Cryptocurrencies: A Solution to Hyperinflation
This blog explores the possibility of Cryptocurrencies as a solution to hyperinflation, if you haven’t read the previous blog on the Introduction to Hyperinflation, please do so.
The invention of cryptocurrency has added a whole new dimension to the digitization of the global economy. It offers an alternative to conventional forms of central bank money or ‘fiat’ currency. It also offers new approaches to setting monetary policy, free from political interference and the damaging consequences of hyperinflation.
Fiat currency is money that is not backed by an underlying asset or commodity but is given the status of legal tender by law. Legal tender is something that a business is obligated to accept as a means of payment. But the fiat itself is inherently worthless. Its value is based on users’ faith that a given nominal amount of currency — the face value — will entitle them to a certain amount of goods or services in exchange.

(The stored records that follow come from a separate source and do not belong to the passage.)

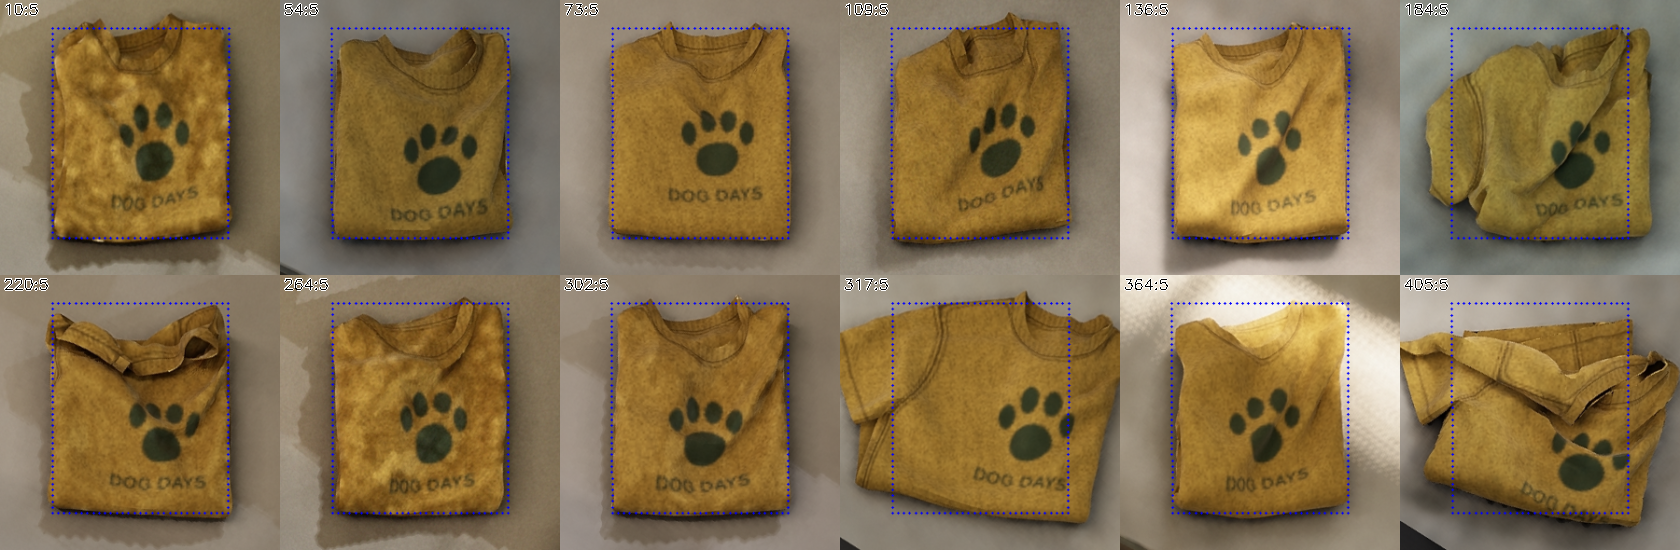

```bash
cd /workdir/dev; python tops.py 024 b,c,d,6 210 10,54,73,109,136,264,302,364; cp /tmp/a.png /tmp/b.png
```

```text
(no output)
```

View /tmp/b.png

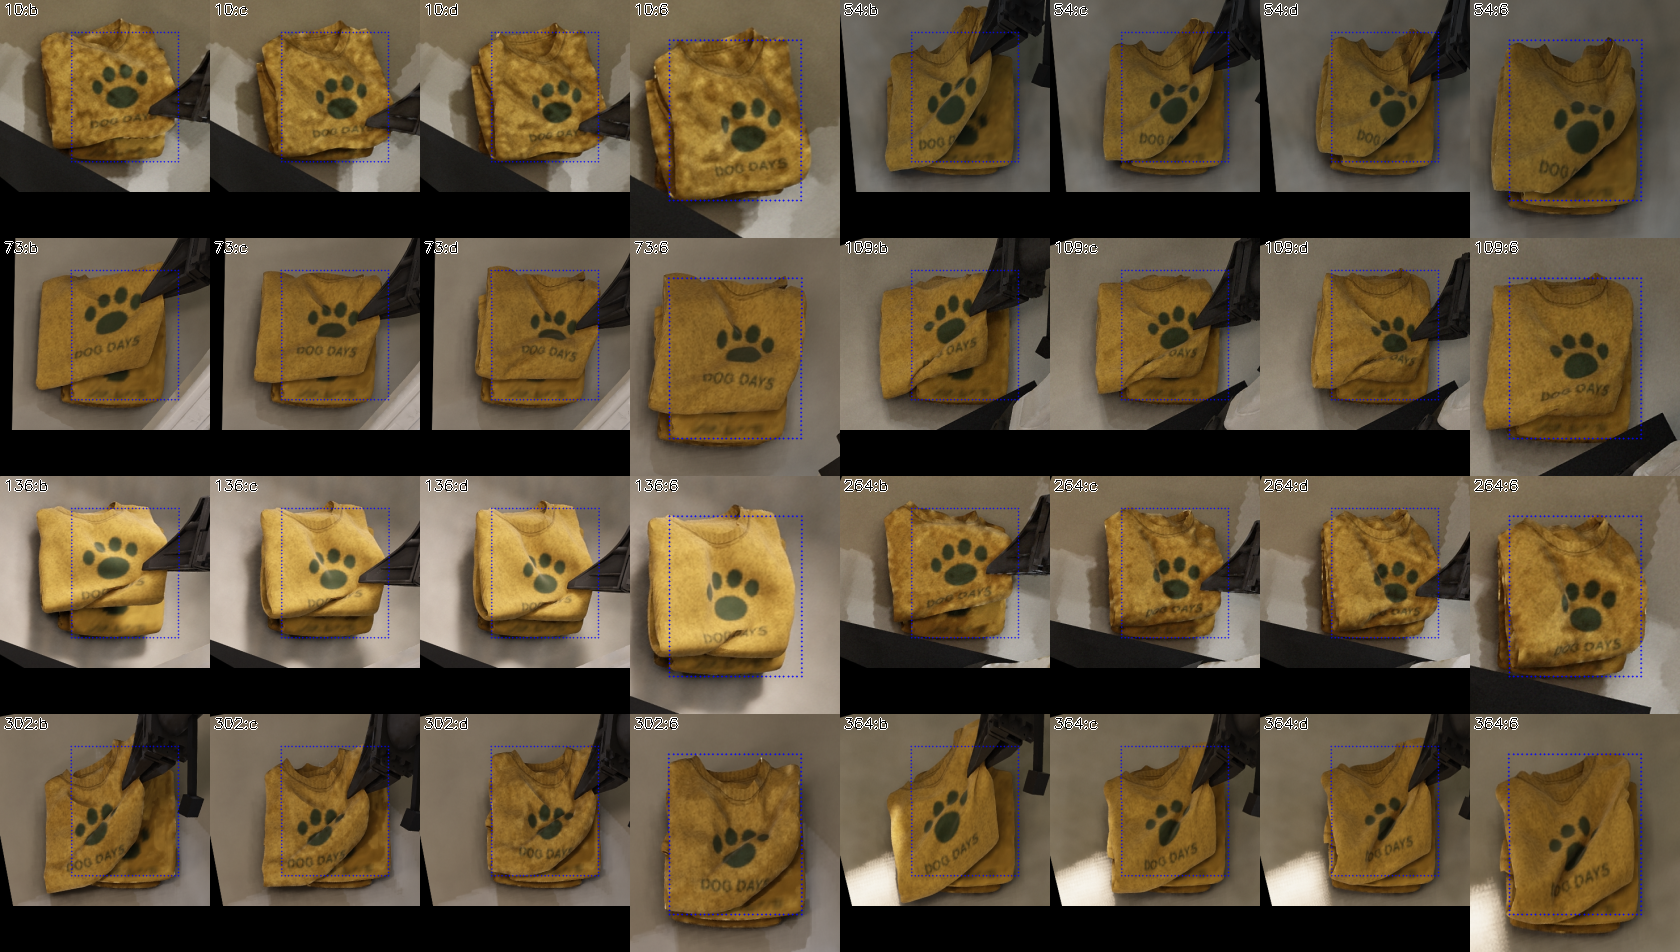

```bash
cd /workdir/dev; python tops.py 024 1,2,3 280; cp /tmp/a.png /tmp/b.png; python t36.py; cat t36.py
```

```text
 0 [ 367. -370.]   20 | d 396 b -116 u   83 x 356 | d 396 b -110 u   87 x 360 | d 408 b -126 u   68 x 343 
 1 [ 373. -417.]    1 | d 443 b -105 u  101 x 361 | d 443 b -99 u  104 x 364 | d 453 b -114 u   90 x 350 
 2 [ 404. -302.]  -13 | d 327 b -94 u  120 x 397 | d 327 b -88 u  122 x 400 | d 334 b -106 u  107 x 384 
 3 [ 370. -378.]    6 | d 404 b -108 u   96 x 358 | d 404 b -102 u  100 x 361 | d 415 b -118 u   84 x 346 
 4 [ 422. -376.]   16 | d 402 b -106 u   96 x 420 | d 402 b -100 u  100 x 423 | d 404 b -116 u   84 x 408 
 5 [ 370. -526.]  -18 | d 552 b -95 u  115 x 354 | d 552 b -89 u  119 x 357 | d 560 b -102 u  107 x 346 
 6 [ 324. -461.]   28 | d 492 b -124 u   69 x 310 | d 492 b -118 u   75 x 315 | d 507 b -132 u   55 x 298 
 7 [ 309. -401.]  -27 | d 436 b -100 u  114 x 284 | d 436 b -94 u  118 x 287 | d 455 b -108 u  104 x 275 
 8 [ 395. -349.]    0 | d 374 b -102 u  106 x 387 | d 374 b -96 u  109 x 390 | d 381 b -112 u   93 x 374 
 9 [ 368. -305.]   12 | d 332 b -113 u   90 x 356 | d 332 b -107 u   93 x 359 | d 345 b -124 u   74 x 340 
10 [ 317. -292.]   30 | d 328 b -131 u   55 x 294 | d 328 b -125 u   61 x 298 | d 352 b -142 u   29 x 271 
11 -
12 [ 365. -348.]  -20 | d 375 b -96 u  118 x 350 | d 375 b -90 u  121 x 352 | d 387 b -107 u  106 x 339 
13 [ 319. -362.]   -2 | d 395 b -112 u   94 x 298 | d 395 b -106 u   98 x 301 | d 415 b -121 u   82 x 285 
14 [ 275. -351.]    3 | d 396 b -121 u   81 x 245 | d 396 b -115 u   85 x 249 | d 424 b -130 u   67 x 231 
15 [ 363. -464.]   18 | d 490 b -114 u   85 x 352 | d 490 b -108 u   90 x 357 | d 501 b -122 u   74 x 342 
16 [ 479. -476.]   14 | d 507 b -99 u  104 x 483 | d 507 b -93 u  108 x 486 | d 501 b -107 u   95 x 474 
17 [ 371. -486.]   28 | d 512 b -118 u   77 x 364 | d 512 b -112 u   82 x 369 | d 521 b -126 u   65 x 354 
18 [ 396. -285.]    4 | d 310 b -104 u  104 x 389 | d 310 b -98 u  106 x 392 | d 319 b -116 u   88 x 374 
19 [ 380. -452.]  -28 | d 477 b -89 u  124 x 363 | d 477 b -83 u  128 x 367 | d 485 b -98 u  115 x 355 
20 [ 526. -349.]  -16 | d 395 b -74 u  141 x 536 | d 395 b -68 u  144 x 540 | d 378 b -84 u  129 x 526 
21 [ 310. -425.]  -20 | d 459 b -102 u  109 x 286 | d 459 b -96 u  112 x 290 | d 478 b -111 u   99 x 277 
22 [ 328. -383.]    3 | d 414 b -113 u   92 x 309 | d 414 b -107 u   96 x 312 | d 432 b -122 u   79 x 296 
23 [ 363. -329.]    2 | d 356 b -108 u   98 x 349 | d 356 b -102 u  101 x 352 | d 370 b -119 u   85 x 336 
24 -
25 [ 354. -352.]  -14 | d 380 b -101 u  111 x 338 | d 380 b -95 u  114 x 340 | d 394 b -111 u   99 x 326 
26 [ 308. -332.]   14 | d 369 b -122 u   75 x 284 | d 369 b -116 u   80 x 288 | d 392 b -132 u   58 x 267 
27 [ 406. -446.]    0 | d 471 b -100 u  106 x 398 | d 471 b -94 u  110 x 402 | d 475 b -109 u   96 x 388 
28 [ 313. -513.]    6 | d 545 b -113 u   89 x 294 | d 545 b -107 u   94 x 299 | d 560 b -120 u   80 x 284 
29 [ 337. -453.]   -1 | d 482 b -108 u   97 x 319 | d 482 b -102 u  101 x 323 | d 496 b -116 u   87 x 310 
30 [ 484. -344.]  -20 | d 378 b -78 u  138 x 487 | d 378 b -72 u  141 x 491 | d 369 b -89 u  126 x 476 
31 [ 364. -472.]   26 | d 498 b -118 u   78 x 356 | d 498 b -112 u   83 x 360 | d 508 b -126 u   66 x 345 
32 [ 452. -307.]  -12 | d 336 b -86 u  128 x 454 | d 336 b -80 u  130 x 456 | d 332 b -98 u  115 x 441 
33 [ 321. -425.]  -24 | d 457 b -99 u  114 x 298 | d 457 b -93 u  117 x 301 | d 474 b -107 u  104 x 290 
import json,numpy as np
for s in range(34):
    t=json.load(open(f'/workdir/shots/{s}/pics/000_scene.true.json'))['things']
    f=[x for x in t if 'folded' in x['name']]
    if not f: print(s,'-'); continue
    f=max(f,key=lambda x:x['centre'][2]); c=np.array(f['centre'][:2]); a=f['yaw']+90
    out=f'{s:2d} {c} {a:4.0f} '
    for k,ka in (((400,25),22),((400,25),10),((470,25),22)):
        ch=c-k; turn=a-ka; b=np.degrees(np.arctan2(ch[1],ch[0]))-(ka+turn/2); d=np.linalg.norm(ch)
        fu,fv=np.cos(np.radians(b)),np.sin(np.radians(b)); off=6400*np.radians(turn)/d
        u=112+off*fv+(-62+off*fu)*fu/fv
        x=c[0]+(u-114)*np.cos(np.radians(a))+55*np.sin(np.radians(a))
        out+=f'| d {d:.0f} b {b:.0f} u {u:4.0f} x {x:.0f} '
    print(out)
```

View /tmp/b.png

Put differently, money enables individuals to supply their labor now in exchange for goods and services later. It serves as a form of deferred payment. It is this fundamental use of money — that it permits payment to be deferred — that really makes money, money. Without a means to defer payment, all transactions would have to be conducted via barter.
It’s easy to see how it might be difficult for say, a physician to provide their services as a medical professional, in exchange for payment in groceries, gas, utilities, clothing, and so on, from their patients. The healthcare industry would be brought to a halt pretty quickly under a barter system. Fortunately, we have money to smooth the process.
It is this aspect of money — that it enables deferral of payment — which is key to understanding why monetary stability, or stability of the value of a currency, is crucial for maintaining the integrity of money and the economic systems it underpins.
Without monetary stability the purchasing power of a given nominal amount of money becomes uncertain. And that, in the extreme, might inhibit individuals and businesses from engaging in supplying goods and services altogether.
In regimes with runaway inflation, money ceases to function effectively as a form of deferred payment. A given amount of cash paid in return for work done today may not be worth anything like the same amount of it is not spent until tomorrow. It is no surprise to observe that in recent years in countries that have recent episodes of hyperinflation, citizens have increasingly turned to other currencies, including cryptocurrency, in order to store wealth.
That’s because, in contrast to fiat currency, which a government can print more and more of every day, thereby undermining its value, cryptocurrencies like Bitcoin have a fixed total possible supply. In the case of Bitcoin, there can never be any more than 21 million Bitcoins. This means that the value of a Bitcoin cannot be debased by increasing the number of them in circulation.
It is surely no coincidence that in Venezuela, where the IMF anticipates that price inflation could reach 1,000,000% (that’s not a typo, it really is one million percent) in 2018, cryptocurrency use has been on a dramatic rise.
In Venezuela, Dash, which offers low-cost, near instantaneous, transactions, has now surpassed Bitcoin in terms of adoption. Speaking to Bitcoin Magazine, Jorge Farias, CEO of Cryptobuyer, the first platform to list cryptocurrency against the national currency, the bolivar, Dash now accounts for more transactions on the platform than Bitcoin.
Its use is so widespread, in fact, that there is even now an organization called Dash Venezuela which provides Spanish-speaking support to users. Arguably, this emergent institutionalization of Dash makes it a sort of de facto ‘national’ cryptocurrency for the people of Venezuela.
In Zimbabwe, which suffered a similarly extreme episode of hyperinflation around a decade ago, the Dash-powered money transfer system Kuvacash, has been growing in popularity as a means of making peer-to-peer payments via the cell phone network.
Fiat currency may be the legal tender in countries like Venezuela and Zimbabwe, but that does not mean it is fulfilling the essential function of money. People in these countries cannot rely on their respective governments to provide the monetary stability they need, they have looked to cryptocurrency, which offers them a real choice, and real hope.
Fortunately, in some other developing economies where there is a lack of financial inclusion, the technology underpinning cryptocurrency is being looked at seriously. The United Nations Economic Commission for Latin America and the Caribbean (ECLAC) has produced several thoughtful reports on the opportunities and risks presented by cryptocurrency in the Caribbean.